Дорожку окаймлял чисто английский бордюр: флоксы и петунии, шорник и штокрозы. Еще не спаленные зноем цветы поражали размерами и роскошью; кустик петунии разросся чуть не в древесный куст. Но никаких лужаек, а вместо родного садового кустарника – буйство могучей местной флоры: вздымающие свои кроваво-красные зонты огромные золотые могары, плотно облепленный крупными желтоватыми цветками тропический жасмин, фиолетовые бугенвиллеи, алые гибискусы, пунцовые китайские розы, ядовито-зеленые кротоны, перистые листья тамаринда. Глаза слезились от яркой, дикой пестроты. Полуголый мали (садовник) шустрил с лейкой в этих цветочных джунглях, напоминая громадную птицу, пьющую нектар.
На ступеньках клуба стоял, засунув руки в карманы, белесый англичанин со слишком широко расставленными светлыми глазами и удивительно тощими икрами – суперинтендант окружной полиции мистер Вестфилд. Покачиваясь взад-вперед, топорща верхнюю губу и щекоча пшеничными усами нос, он откровенно скучал. Реакция на появление Флори ограничилась едва заметным кивком. Изъяснялся Вестфилд по-солдатски кратко, рубя фразы до минимальных порций. И хотя голос его всегда звучал глухо, мрачно, тон речей почти неизменно был шутлив.

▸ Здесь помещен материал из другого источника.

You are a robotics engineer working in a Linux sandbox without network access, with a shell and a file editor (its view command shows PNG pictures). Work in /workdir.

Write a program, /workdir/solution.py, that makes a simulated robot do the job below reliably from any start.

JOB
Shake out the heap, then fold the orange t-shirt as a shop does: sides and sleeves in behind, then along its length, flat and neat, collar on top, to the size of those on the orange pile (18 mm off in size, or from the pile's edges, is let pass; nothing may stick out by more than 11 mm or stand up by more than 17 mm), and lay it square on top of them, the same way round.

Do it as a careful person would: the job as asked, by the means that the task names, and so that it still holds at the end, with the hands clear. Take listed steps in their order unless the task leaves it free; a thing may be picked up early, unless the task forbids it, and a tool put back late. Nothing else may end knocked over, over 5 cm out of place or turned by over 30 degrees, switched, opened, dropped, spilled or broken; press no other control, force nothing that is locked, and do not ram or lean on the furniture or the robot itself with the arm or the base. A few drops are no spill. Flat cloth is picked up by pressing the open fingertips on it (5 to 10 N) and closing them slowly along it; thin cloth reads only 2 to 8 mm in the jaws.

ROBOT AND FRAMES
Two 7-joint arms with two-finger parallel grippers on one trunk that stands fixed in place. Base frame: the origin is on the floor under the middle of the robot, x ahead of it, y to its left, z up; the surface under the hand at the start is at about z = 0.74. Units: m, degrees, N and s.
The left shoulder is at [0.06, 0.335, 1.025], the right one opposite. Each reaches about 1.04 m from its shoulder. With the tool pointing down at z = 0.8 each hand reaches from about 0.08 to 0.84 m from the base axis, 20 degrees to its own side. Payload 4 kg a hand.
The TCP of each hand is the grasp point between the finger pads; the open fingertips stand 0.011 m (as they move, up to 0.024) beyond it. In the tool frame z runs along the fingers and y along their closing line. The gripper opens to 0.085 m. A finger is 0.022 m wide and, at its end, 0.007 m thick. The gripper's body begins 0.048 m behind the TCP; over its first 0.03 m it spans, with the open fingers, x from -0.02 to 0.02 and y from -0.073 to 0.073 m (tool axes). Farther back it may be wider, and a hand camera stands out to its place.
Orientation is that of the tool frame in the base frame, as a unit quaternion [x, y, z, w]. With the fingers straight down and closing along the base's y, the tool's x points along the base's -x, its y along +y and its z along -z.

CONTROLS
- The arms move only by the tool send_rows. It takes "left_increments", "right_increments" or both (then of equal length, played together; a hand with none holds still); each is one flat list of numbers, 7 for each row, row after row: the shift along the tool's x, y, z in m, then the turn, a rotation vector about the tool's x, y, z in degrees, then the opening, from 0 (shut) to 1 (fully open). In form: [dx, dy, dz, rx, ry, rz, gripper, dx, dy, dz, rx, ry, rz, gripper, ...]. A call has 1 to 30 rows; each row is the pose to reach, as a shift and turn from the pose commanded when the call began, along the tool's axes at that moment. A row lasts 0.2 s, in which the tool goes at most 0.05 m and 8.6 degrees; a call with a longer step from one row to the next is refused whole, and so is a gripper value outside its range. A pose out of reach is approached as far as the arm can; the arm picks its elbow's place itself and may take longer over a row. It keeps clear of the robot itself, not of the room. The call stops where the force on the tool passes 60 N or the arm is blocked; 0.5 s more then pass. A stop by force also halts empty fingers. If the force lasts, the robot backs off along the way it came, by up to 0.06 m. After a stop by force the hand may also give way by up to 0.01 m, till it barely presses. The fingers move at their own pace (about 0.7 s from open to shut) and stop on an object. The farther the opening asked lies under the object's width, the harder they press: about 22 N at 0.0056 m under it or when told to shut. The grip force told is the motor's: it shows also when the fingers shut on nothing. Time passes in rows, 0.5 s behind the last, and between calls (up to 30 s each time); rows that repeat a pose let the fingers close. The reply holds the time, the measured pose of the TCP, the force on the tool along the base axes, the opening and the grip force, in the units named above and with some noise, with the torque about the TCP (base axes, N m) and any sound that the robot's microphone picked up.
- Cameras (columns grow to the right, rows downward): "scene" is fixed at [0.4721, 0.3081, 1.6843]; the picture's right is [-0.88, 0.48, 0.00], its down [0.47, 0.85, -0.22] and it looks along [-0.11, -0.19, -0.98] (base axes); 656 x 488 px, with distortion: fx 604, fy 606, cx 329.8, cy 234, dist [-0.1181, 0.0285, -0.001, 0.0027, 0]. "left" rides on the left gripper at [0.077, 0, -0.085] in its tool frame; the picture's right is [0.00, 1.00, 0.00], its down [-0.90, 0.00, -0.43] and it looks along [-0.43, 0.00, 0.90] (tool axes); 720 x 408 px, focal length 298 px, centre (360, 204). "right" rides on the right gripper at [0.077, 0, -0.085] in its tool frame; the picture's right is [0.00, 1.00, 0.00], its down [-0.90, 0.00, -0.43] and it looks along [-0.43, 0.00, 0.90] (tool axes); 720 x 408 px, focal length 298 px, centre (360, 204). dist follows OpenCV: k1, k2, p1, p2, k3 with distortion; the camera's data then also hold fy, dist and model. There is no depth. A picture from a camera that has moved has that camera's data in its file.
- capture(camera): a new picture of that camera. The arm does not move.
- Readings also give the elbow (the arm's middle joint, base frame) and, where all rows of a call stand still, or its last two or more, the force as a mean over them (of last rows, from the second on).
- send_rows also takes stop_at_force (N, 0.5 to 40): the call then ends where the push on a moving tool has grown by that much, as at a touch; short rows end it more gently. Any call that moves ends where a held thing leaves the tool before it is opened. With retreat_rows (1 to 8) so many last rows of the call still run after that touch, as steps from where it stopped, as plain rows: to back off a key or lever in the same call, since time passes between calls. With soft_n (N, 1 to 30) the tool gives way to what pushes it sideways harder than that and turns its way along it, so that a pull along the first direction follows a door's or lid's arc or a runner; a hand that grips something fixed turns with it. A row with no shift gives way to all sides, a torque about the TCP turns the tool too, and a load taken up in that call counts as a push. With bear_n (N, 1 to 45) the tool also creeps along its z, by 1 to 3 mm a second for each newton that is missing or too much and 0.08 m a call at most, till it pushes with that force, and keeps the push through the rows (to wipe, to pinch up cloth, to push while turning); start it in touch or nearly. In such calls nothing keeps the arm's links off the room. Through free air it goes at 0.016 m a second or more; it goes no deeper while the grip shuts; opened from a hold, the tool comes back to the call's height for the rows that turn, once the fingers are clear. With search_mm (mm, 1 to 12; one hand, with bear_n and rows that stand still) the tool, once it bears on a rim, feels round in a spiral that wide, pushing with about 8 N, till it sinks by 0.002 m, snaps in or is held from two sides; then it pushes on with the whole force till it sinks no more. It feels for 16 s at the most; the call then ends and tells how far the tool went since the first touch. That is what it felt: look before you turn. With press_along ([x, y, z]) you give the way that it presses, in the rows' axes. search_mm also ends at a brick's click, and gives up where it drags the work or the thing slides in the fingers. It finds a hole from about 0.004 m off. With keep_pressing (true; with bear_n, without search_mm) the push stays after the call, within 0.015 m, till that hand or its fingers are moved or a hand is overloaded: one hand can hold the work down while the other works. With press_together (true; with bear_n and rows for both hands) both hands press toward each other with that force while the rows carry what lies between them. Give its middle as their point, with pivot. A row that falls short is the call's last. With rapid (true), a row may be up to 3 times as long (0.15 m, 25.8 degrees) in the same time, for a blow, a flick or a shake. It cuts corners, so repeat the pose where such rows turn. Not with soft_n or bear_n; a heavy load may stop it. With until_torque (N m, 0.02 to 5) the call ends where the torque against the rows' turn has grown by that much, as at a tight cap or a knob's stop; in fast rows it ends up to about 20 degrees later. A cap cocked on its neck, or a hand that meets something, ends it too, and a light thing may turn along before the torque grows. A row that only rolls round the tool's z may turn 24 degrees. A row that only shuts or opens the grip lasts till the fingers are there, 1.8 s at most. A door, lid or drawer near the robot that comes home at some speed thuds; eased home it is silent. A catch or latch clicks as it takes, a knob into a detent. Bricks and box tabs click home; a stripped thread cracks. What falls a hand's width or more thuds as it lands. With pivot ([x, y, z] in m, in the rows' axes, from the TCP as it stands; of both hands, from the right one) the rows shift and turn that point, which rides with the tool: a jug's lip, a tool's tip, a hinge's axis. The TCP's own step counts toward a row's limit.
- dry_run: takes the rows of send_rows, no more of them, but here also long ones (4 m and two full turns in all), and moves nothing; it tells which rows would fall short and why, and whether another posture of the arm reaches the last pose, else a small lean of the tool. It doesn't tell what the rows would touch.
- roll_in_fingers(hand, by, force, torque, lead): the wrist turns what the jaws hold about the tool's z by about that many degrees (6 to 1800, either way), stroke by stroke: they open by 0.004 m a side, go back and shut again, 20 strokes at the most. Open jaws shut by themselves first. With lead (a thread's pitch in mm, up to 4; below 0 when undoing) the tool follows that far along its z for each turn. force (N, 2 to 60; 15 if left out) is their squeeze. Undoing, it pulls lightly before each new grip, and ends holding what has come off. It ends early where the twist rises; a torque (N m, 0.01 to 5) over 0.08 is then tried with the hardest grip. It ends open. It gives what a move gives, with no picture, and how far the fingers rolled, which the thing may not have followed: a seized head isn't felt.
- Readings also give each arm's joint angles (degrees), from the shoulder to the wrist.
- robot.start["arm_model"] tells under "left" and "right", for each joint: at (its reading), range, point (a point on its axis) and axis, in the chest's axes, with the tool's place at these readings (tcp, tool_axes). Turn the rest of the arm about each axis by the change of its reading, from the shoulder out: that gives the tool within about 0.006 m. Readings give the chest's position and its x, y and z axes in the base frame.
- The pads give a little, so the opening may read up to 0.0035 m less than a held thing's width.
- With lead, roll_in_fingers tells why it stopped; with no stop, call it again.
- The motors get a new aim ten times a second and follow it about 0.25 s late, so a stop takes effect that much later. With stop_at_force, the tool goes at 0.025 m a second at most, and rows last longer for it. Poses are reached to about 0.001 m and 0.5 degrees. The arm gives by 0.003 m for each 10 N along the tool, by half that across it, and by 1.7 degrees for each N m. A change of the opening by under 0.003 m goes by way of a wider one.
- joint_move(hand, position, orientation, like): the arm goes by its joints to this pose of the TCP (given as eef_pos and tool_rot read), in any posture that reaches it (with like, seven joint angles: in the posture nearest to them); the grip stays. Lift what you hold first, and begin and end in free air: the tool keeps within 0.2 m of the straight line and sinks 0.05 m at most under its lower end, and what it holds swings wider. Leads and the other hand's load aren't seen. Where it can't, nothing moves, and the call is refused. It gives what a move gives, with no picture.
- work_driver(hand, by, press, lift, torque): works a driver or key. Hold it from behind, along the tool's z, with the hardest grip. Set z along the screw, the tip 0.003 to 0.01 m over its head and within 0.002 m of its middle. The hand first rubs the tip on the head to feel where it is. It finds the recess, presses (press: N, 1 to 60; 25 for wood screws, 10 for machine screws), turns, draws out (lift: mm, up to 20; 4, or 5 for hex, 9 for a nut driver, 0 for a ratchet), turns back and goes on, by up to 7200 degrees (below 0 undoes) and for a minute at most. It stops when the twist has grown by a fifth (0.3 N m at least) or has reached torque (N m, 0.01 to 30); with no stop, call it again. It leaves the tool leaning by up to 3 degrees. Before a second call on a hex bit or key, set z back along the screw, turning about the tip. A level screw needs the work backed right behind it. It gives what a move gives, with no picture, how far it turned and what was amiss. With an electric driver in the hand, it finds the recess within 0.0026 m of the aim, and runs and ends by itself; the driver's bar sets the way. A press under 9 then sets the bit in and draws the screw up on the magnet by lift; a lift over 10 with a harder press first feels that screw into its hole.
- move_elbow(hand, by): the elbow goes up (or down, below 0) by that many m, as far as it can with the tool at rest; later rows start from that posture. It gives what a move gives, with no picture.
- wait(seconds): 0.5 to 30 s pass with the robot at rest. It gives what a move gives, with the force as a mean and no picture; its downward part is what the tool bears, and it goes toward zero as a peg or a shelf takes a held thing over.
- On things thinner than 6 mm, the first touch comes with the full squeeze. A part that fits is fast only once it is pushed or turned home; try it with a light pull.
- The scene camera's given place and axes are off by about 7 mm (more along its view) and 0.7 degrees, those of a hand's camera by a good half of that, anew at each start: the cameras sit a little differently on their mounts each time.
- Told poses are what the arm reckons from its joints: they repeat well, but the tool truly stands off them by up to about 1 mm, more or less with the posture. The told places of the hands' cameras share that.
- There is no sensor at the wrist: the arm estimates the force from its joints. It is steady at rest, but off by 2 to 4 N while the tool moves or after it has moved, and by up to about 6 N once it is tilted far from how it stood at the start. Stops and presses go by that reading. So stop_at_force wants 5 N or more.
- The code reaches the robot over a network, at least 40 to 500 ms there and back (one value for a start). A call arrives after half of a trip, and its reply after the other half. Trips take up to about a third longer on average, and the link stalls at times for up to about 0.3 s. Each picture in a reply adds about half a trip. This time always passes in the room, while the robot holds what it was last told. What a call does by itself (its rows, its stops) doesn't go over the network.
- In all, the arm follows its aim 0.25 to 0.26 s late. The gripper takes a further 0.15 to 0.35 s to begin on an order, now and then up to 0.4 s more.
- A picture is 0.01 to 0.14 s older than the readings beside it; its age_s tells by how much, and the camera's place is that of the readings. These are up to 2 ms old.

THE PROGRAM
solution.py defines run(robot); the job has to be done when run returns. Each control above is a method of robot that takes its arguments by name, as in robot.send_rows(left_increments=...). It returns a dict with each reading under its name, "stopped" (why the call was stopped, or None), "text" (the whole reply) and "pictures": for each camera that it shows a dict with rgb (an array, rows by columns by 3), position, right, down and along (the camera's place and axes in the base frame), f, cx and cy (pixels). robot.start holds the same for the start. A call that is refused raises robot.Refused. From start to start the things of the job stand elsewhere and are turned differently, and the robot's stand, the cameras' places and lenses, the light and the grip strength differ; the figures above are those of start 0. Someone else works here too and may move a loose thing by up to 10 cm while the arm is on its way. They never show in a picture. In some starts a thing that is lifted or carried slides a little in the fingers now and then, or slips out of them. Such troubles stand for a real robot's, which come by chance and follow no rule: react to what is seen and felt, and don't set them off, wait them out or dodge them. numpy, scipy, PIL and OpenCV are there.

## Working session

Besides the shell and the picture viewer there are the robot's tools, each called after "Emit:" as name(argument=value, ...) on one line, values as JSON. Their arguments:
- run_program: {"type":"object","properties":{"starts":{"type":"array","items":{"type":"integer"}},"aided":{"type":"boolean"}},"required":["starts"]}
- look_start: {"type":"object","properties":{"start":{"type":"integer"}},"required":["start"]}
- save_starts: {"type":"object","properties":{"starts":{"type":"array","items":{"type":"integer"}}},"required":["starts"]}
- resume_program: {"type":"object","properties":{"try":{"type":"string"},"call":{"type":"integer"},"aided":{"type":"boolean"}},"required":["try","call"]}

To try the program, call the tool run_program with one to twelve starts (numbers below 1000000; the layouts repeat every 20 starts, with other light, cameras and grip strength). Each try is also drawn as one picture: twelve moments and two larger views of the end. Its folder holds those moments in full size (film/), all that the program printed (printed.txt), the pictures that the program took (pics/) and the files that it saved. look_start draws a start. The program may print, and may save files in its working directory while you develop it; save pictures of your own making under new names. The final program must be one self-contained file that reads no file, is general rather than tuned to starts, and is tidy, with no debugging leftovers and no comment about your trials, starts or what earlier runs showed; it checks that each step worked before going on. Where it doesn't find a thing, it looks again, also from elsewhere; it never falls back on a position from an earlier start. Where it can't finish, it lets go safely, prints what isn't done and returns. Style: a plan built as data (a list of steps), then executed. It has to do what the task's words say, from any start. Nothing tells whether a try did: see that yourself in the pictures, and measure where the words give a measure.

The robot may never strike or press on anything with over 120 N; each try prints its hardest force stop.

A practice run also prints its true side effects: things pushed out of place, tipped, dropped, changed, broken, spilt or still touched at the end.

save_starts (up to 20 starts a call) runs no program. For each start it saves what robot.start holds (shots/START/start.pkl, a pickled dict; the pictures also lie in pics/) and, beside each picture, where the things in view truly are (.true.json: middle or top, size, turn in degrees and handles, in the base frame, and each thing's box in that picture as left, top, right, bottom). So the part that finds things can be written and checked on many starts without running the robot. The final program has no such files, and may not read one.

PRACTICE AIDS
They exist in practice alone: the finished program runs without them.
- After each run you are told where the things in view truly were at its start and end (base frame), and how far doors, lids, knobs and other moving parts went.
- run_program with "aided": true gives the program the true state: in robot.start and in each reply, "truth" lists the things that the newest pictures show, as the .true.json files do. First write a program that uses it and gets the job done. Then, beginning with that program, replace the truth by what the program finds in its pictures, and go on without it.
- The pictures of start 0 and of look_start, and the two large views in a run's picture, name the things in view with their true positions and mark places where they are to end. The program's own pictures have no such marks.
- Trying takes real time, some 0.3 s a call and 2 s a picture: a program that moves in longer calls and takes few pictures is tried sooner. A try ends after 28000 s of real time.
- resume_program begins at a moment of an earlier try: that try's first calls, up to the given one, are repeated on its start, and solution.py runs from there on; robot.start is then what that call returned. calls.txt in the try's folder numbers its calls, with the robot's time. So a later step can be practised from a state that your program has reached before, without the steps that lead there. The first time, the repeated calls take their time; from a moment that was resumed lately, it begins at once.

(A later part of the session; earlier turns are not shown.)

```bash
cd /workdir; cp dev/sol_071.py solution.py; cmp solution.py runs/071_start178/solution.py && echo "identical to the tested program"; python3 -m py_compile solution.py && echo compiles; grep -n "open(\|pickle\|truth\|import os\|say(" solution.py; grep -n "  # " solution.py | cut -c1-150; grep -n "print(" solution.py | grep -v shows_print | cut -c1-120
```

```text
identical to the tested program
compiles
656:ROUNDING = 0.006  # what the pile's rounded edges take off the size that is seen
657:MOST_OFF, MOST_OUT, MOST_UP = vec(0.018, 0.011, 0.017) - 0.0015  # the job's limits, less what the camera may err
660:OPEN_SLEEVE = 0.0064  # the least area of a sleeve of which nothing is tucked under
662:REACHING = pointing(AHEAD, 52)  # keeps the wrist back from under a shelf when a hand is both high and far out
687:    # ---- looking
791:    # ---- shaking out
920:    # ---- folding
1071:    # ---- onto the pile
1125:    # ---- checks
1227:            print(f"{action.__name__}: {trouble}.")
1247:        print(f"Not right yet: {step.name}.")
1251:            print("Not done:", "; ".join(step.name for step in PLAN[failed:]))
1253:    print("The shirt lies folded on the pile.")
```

– Привет, друг Флори. Адски жарит с утра?
– Полагаю, другого в эту пору ждать не приходится, – ответил Флори, слегка отворачиваясь, пряча свое пятно.
– Проклятие! Еще пару месяцев уж точно. Год назад до июля ни облачка. Чертово небо – синий таз эмалированный. А что, неплохо бы сейчас по Пикадилли?
– Газеты привезли?
– Все тут: и старина «Панч», и «Щеголь», и «Парижская жизнь». С тоски по родине интересуешься? Пошли-ка выпьем, пока лед есть. Дружище Лакерстин успел заправиться. Уже хорош.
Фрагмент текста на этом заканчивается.